Hey mrbrefast. I'm guessing those are pretty cool lights ya got there. Up here in Alaska they really come in handy. Someday- probably a few winters from now I'll add some to my ride. Speaking of my ride (it sounds a bit impersonal) is it common for tdi clubbers to have names for their cars? My dodge 12 valve was Butkus and my 94 yota was mouse. This new passat - I don't know, the only thing that comes to mind right now is a neurologically deficient theme. (not quiet lol, but deffinitley an inner chuckel). Maybe I should hold off on naming it till I'm more accuainted.
 

98fire

Well-known member
Joined
Dec 3, 2014
Location
anchorage alaska
TDI
96 passat tdi sedan
wire trace

So without knowing for sure, I think the dealership in the price they quoted is including (beside the fuse box) a new connector and some wire. If this is the wire for J #1, does that mean I need to run new wire from that point back to the other end of it? And if so is that tough to do? There is also a load reduction relay involved and is that complicated? So now after they pulled the connector they say they cant get it back in because of the melting and corrosion that has occured. I just think that if it came out - why wont it go back in? And scence they pulled it out and now my headlights dont work at all should they be responible to make them work again? Originally they said I could have it back thursday night and now I cant get it back till monday at the earliest. So I went in there Thursday night and asked to have the ignition switch that came off when they did the factory recall and told me I couldnt have it so I asked to look at it and they said it was alredy packaged up to send back to whoever that was involved with the recall. Is that usual not to show a customer the removed part and to already have it packaged up for shipping a matter of hours after removing it not considering that the customer might like to at least see it? So now I have to do something to get at least the headlights operative to at least be able to drive it. Is it reasonable for me to insist that they make the headlights work without charging me before they give it back to me?
 

ToddA1

Top Post Dawg
Joined
Aug 3, 2011
Location
NJ 08002
TDI
'96 B4V, '97 B4 (sold), '97 Jetta (scrapped)
FK is made in China or Taiwan. There are plenty of reviews on those lights.

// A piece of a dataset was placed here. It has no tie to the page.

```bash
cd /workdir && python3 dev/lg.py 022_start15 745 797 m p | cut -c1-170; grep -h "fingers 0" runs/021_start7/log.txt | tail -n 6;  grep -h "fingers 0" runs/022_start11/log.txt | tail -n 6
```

98fire, when you get the car back, drop the fuse panel and check it out. If you're lucky, only the plug will need to be replaced. There's a slide lock that needs to be slid to one side to remove, then lock the plugs into the panel.

It's a rats nest behind that panel, with a lot of plugs that aren't used. It may be a good idea to start taping those off, prior to disconnecting anything, so you don't get confused when reassembly starts.

-Todd
 

Steve Addy

Top Post Dawg
Joined
Aug 7, 2002
Location
Iowa
TDI
97 Mk3
Great minds think alike.
I know Jason who put that site together and it really is a reference that's used by the entire world of VW enthusiasts. I have a tab open in my browser to A2resource CE2 electrics all the time, I use it that much and go back to it that often.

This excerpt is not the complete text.